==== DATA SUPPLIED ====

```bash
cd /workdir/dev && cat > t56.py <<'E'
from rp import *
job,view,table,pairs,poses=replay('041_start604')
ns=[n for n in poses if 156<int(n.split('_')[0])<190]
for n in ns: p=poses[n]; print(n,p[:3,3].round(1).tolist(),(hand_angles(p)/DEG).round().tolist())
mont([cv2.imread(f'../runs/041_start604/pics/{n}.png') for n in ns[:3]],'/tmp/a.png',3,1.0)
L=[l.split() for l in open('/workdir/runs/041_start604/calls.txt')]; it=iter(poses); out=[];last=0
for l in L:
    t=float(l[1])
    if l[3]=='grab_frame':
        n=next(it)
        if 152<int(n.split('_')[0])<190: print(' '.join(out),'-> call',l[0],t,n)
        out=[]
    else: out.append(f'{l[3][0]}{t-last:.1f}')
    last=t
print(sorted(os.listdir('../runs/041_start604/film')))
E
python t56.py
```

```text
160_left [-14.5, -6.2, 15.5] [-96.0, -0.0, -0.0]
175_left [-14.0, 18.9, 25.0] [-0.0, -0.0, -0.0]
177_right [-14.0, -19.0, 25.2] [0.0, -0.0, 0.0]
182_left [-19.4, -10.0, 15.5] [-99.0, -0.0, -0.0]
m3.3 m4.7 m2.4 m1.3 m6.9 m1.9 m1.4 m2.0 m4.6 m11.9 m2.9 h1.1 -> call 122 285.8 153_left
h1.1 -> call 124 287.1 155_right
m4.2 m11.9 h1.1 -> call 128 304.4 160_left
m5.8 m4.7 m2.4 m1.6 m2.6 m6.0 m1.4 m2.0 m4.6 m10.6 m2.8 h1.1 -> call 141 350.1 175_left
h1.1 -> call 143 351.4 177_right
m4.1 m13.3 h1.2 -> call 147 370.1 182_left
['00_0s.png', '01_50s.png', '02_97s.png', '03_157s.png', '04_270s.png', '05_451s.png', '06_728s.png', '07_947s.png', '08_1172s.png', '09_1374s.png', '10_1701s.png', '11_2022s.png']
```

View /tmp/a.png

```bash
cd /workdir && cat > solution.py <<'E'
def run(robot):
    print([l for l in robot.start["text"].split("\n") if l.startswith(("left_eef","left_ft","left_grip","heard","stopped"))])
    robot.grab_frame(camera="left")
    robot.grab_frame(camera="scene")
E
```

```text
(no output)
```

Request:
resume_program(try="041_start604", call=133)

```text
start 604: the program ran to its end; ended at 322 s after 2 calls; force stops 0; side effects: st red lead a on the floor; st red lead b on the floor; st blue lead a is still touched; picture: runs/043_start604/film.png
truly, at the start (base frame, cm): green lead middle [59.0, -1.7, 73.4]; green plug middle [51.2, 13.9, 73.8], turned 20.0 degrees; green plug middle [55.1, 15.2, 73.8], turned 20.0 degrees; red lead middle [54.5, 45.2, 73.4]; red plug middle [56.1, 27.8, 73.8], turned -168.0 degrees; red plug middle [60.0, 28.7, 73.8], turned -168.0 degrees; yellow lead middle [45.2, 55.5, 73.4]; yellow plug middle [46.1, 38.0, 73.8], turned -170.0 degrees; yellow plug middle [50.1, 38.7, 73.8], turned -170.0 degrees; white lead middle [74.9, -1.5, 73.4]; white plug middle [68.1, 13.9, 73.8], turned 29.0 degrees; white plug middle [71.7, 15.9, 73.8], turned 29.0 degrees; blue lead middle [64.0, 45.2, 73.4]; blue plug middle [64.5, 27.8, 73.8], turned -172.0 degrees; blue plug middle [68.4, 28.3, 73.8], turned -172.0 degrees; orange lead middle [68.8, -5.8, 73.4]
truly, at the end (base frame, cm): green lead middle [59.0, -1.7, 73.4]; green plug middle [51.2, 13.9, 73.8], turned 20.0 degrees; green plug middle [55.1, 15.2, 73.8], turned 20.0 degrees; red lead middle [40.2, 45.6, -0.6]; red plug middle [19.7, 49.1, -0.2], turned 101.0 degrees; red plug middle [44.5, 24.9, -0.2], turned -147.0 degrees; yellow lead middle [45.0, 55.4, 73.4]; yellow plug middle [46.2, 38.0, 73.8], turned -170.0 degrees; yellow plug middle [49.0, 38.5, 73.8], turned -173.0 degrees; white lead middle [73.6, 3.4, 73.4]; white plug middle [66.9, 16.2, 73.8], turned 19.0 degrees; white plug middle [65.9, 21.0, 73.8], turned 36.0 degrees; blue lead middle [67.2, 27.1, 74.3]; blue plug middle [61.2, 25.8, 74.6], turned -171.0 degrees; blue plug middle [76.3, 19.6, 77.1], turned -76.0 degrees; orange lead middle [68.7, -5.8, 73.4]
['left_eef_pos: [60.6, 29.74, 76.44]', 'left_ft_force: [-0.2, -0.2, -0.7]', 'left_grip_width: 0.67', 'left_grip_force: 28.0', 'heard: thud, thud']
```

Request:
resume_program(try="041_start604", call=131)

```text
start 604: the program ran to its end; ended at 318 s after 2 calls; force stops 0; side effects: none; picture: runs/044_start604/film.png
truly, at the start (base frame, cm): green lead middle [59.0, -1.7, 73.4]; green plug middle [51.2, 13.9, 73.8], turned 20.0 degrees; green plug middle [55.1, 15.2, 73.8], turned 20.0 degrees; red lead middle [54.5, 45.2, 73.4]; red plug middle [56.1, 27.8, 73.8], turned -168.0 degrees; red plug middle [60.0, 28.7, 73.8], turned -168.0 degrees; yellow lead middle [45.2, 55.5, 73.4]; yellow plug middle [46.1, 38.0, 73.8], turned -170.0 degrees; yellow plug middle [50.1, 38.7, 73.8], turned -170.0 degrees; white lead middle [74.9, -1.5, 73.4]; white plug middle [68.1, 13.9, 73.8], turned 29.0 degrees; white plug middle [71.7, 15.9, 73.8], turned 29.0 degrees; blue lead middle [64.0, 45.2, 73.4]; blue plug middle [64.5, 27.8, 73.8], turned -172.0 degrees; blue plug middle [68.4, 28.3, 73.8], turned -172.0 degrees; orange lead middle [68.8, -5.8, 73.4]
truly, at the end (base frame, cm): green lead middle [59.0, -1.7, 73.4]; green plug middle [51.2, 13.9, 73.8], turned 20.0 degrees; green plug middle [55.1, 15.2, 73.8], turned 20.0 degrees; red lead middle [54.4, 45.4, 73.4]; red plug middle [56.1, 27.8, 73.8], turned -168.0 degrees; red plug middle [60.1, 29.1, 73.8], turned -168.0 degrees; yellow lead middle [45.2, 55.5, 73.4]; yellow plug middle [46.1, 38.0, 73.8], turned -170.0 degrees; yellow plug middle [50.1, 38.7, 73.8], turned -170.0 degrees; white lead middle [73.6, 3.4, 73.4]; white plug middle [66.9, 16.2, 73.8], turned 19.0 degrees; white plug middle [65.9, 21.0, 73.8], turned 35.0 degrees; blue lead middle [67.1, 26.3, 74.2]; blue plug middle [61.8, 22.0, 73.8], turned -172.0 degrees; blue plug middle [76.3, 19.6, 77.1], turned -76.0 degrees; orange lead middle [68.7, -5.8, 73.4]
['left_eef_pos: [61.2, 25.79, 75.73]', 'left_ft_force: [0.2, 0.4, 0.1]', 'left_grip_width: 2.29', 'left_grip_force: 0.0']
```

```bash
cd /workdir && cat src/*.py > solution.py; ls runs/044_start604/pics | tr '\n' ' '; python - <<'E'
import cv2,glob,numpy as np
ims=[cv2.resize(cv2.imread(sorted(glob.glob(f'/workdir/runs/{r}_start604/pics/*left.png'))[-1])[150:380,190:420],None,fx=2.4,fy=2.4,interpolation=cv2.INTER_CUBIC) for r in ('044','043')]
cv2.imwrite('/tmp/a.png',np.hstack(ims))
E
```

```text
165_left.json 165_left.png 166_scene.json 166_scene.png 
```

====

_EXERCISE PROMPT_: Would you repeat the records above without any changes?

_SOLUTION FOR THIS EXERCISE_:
```bash
cd /workdir/dev && cat > t56.py <<'E'
from rp import *
job,view,table,pairs,poses=replay('041_start604')
ns=[n for n in poses if 156<int(n.split('_')[0])<190]
for n in ns: p=poses[n]; print(n,p[:3,3].round(1).tolist(),(hand_angles(p)/DEG).round().tolist())
mont([cv2.imread(f'../runs/041_start604/pics/{n}.png') for n in ns[:3]],'/tmp/a.png',3,1.0)
L=[l.split() for l in open('/workdir/runs/041_start604/calls.txt')]; it=iter(poses); out=[];last=0
for l in L:
    t=float(l[1])
    if l[3]=='grab_frame':
        n=next(it)
        if 152<int(n.split('_')[0])<190: print(' '.join(out),'-> call',l[0],t,n)
        out=[]
    else: out.append(f'{l[3][0]}{t-last:.1f}')
    last=t
print(sorted(os.listdir('../runs/041_start604/film')))
E
python t56.py
```

```text
160_left [-14.5, -6.2, 15.5] [-96.0, -0.0, -0.0]
175_left [-14.0, 18.9, 25.0] [-0.0, -0.0, -0.0]
177_right [-14.0, -19.0, 25.2] [0.0, -0.0, 0.0]
182_left [-19.4, -10.0, 15.5] [-99.0, -0.0, -0.0]
m3.3 m4.7 m2.4 m1.3 m6.9 m1.9 m1.4 m2.0 m4.6 m11.9 m2.9 h1.1 -> call 122 285.8 153_left
h1.1 -> call 124 287.1 155_right
m4.2 m11.9 h1.1 -> call 128 304.4 160_left
m5.8 m4.7 m2.4 m1.6 m2.6 m6.0 m1.4 m2.0 m4.6 m10.6 m2.8 h1.1 -> call 141 350.1 175_left
h1.1 -> call 143 351.4 177_right
m4.1 m13.3 h1.2 -> call 147 370.1 182_left
['00_0s.png', '01_50s.png', '02_97s.png', '03_157s.png', '04_270s.png', '05_451s.png', '06_728s.png', '07_947s.png', '08_1172s.png', '09_1374s.png', '10_1701s.png', '11_2022s.png']
```

View /tmp/a.png

```bash
cd /workdir && cat > solution.py <<'E'
def run(robot):
    print([l for l in robot.start["text"].split("\n") if l.startswith(("left_eef","left_ft","left_grip","heard","stopped"))])
    robot.grab_frame(camera="left")
    robot.grab_frame(camera="scene")
E
```

```text
(no output)
```

Request:
resume_program(try="041_start604", call=133)

```text
start 604: the program ran to its end; ended at 322 s after 2 calls; force stops 0; side effects: st red lead a on the floor; st red lead b on the floor; st blue lead a is still touched; picture: runs/043_start604/film.png
truly, at the start (base frame, cm): green lead middle [59.0, -1.7, 73.4]; green plug middle [51.2, 13.9, 73.8], turned 20.0 degrees; green plug middle [55.1, 15.2, 73.8], turned 20.0 degrees; red lead middle [54.5, 45.2, 73.4]; red plug middle [56.1, 27.8, 73.8], turned -168.0 degrees; red plug middle [60.0, 28.7, 73.8], turned -168.0 degrees; yellow lead middle [45.2, 55.5, 73.4]; yellow plug middle [46.1, 38.0, 73.8], turned -170.0 degrees; yellow plug middle [50.1, 38.7, 73.8], turned -170.0 degrees; white lead middle [74.9, -1.5, 73.4]; white plug middle [68.1, 13.9, 73.8], turned 29.0 degrees; white plug middle [71.7, 15.9, 73.8], turned 29.0 degrees; blue lead middle [64.0, 45.2, 73.4]; blue plug middle [64.5, 27.8, 73.8], turned -172.0 degrees; blue plug middle [68.4, 28.3, 73.8], turned -172.0 degrees; orange lead middle [68.8, -5.8, 73.4]
truly, at the end (base frame, cm): green lead middle [59.0, -1.7, 73.4]; green plug middle [51.2, 13.9, 73.8], turned 20.0 degrees; green plug middle [55.1, 15.2, 73.8], turned 20.0 degrees; red lead middle [40.2, 45.6, -0.6]; red plug middle [19.7, 49.1, -0.2], turned 101.0 degrees; red plug middle [44.5, 24.9, -0.2], turned -147.0 degrees; yellow lead middle [45.0, 55.4, 73.4]; yellow plug middle [46.2, 38.0, 73.8], turned -170.0 degrees; yellow plug middle [49.0, 38.5, 73.8], turned -173.0 degrees; white lead middle [73.6, 3.4, 73.4]; white plug middle [66.9, 16.2, 73.8], turned 19.0 degrees; white plug middle [65.9, 21.0, 73.8], turned 36.0 degrees; blue lead middle [67.2, 27.1, 74.3]; blue plug middle [61.2, 25.8, 74.6], turned -171.0 degrees; blue plug middle [76.3, 19.6, 77.1], turned -76.0 degrees; orange lead middle [68.7, -5.8, 73.4]
['left_eef_pos: [60.6, 29.74, 76.44]', 'left_ft_force: [-0.2, -0.2, -0.7]', 'left_grip_width: 0.67', 'left_grip_force: 28.0', 'heard: thud, thud']
```

Request:
resume_program(try="041_start604", call=131)

```text
start 604: the program ran to its end; ended at 318 s after 2 calls; force stops 0; side effects: none; picture: runs/044_start604/film.png
truly, at the start (base frame, cm): green lead middle [59.0, -1.7, 73.4]; green plug middle [51.2, 13.9, 73.8], turned 20.0 degrees; green plug middle [55.1, 15.2, 73.8], turned 20.0 degrees; red lead middle [54.5, 45.2, 73.4]; red plug middle [56.1, 27.8, 73.8], turned -168.0 degrees; red plug middle [60.0, 28.7, 73.8], turned -168.0 degrees; yellow lead middle [45.2, 55.5, 73.4]; yellow plug middle [46.1, 38.0, 73.8], turned -170.0 degrees; yellow plug middle [50.1, 38.7, 73.8], turned -170.0 degrees; white lead middle [74.9, -1.5, 73.4]; white plug middle [68.1, 13.9, 73.8], turned 29.0 degrees; white plug middle [71.7, 15.9, 73.8], turned 29.0 degrees; blue lead middle [64.0, 45.2, 73.4]; blue plug middle [64.5, 27.8, 73.8], turned -172.0 degrees; blue plug middle [68.4, 28.3, 73.8], turned -172.0 degrees; orange lead middle [68.8, -5.8, 73.4]
truly, at the end (base frame, cm): green lead middle [59.0, -1.7, 73.4]; green plug middle [51.2, 13.9, 73.8], turned 20.0 degrees; green plug middle [55.1, 15.2, 73.8], turned 20.0 degrees; red lead middle [54.4, 45.4, 73.4]; red plug middle [56.1, 27.8, 73.8], turned -168.0 degrees; red plug middle [60.1, 29.1, 73.8], turned -168.0 degrees; yellow lead middle [45.2, 55.5, 73.4]; yellow plug middle [46.1, 38.0, 73.8], turned -170.0 degrees; yellow plug middle [50.1, 38.7, 73.8], turned -170.0 degrees; white lead middle [73.6, 3.4, 73.4]; white plug middle [66.9, 16.2, 73.8], turned 19.0 degrees; white plug middle [65.9, 21.0, 73.8], turned 35.0 degrees; blue lead middle [67.1, 26.3, 74.2]; blue plug middle [61.8, 22.0, 73.8], turned -172.0 degrees; blue plug middle [76.3, 19.6, 77.1], turned -76.0 degrees; orange lead middle [68.7, -5.8, 73.4]
['left_eef_pos: [61.2, 25.79, 75.73]', 'left_ft_force: [0.2, 0.4, 0.1]', 'left_grip_width: 2.29', 'left_grip_force: 0.0']
```

```bash
cd /workdir && cat src/*.py > solution.py; ls runs/044_start604/pics | tr '\n' ' '; python - <<'E'
import cv2,glob,numpy as np
ims=[cv2.resize(cv2.imread(sorted(glob.glob(f'/workdir/runs/{r}_start604/pics/*left.png'))[-1])[150:380,190:420],None,fx=2.4,fy=2.4,interpolation=cv2.INTER_CUBIC) for r in ('044','043')]
cv2.imwrite('/tmp/a.png',np.hstack(ims))
E
```

```text
165_left.json 165_left.png 166_scene.json 166_scene.png 
```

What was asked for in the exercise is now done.